Jose showed his firm belief in the role of literature.
"I am 82 years old and many times I questioned the futility of words. I questioned myself all the time. I tried to answer this in one of my essays 'Why Literature'?... Basically, why literature? Because literature helps in the formation of culture that will become the foundation of a nation. It is one of the least understood functions of art. In a morally corrupt country, only literature teaches us ethics. No religion or philosophy can do that. That's why Jesus or Buddha told stories, too."
Jose says he is better known outside the Philippines as the literary scene in the country is going through troubled waters. "I'm bragging but I have more readers outside my country, than in my own country. I have at least more than 1 million in the Soviet Union because they translated my book in the hundreds of thousands," he said.
But recognition in his home country is growing, too. He was awarded the prestigious title of National Artist for Literature in the Philippines in 2001. He was cited as one of the foremost Filipino writers in English "but ultimately, it is the consistent espousal of the aspirations of the Filipino for national sovereignty and social justice that guarantees the value of his oeuvre."
He writes in English with a distinct Filipino flavor and his novels include "The Pretenders," "My Brother, My Executioner," "Mass," "Po-on" and "Viajero (Traveler)." His books have been translated into Russian, Latvian, Ukrainian, Dutch and Indonesian.

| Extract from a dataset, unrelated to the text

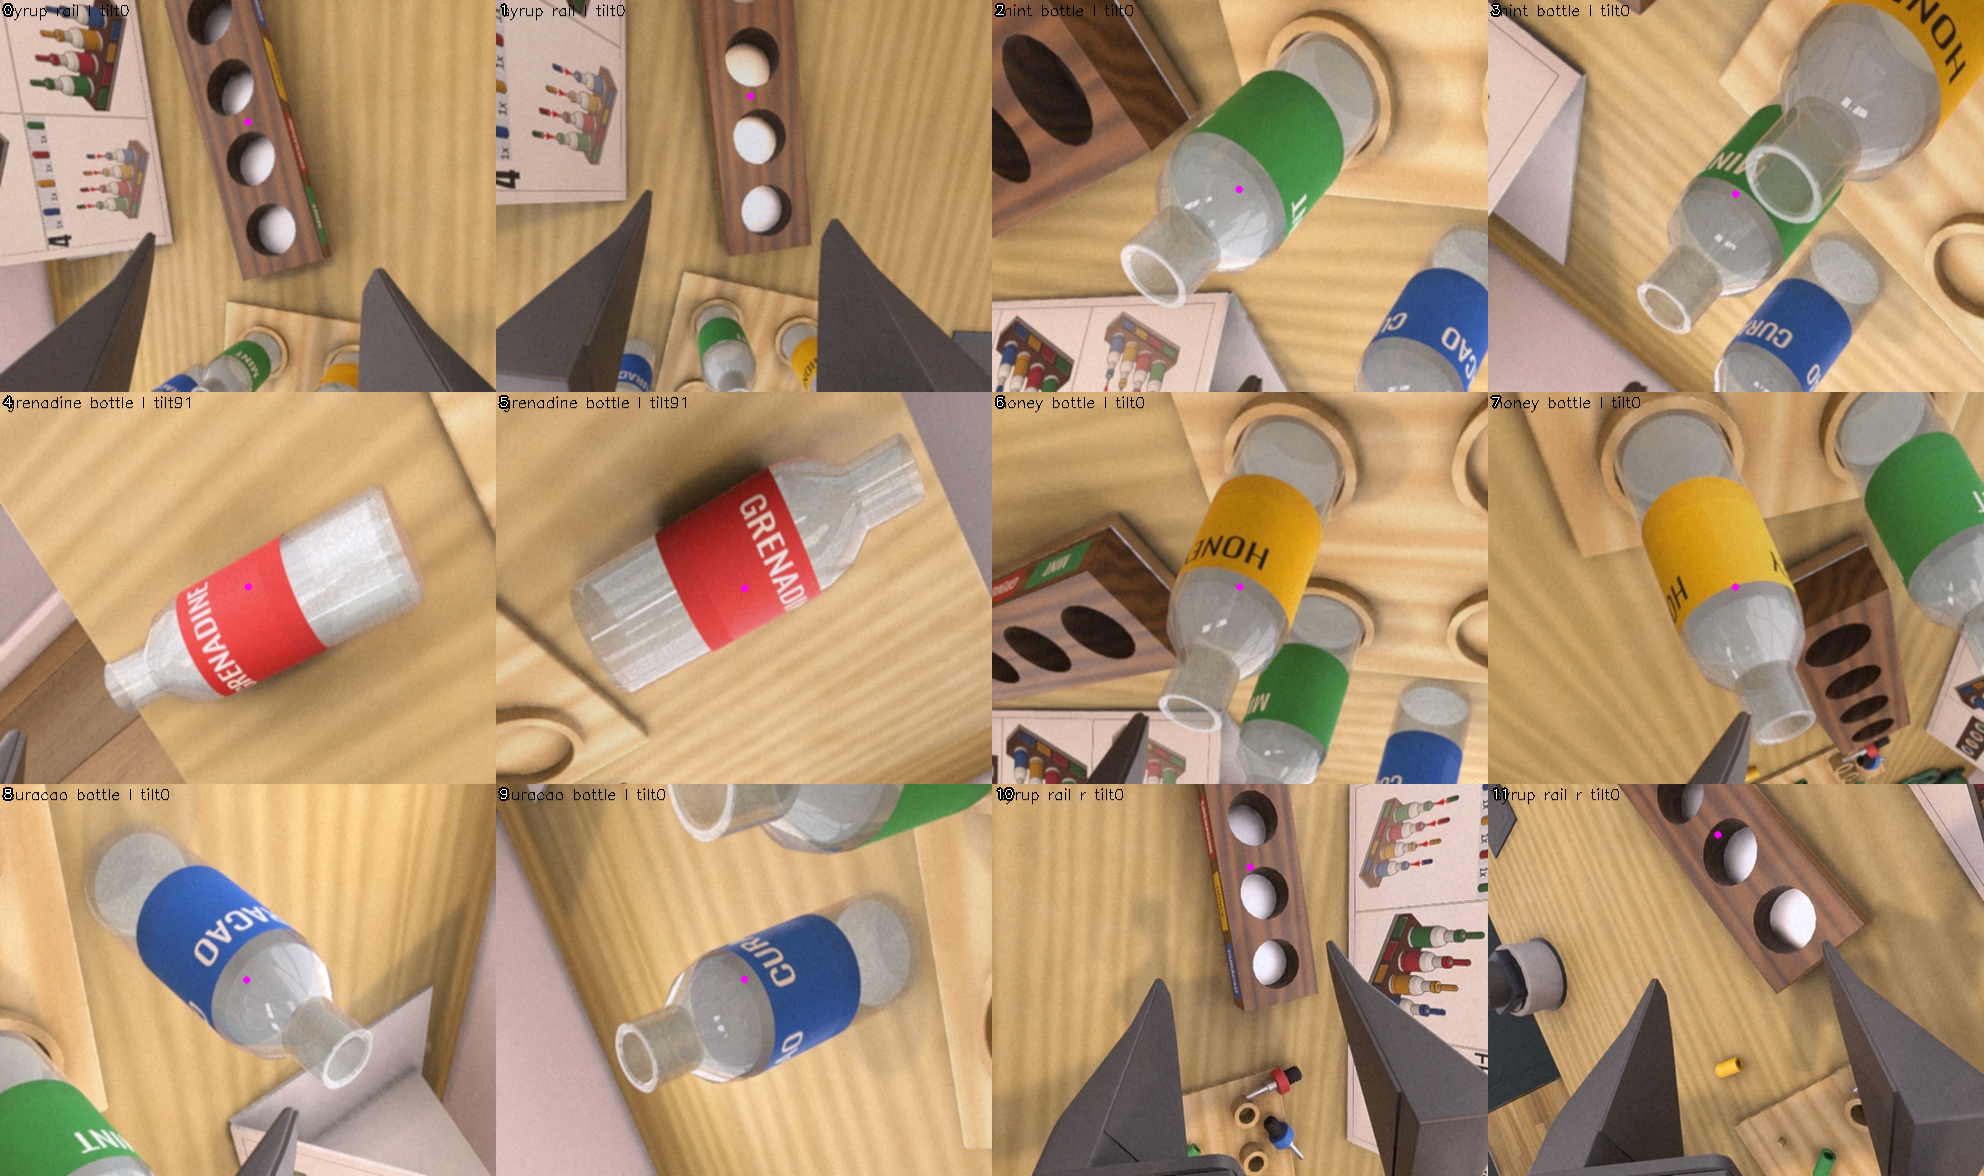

Well-versed in English classics, he shared an interesting view about popular Colombian author Gabriel Garcia Marquez. "I cannot read Gabriel Garcia Marquez to (the) end because when I was young, I read a lot of James Joyce and William Faulkner, and Garcia Marquez is only repeating what these writers have already done," he said.
Jose advocates social change in the Philippines, which is a recurring theme in his novels. "Ideologically, I believe in the necessity of a revolution for my country and given that belief, I believe also it is necessary to destroy the rotten foundations of a society and replace it with something new," he said.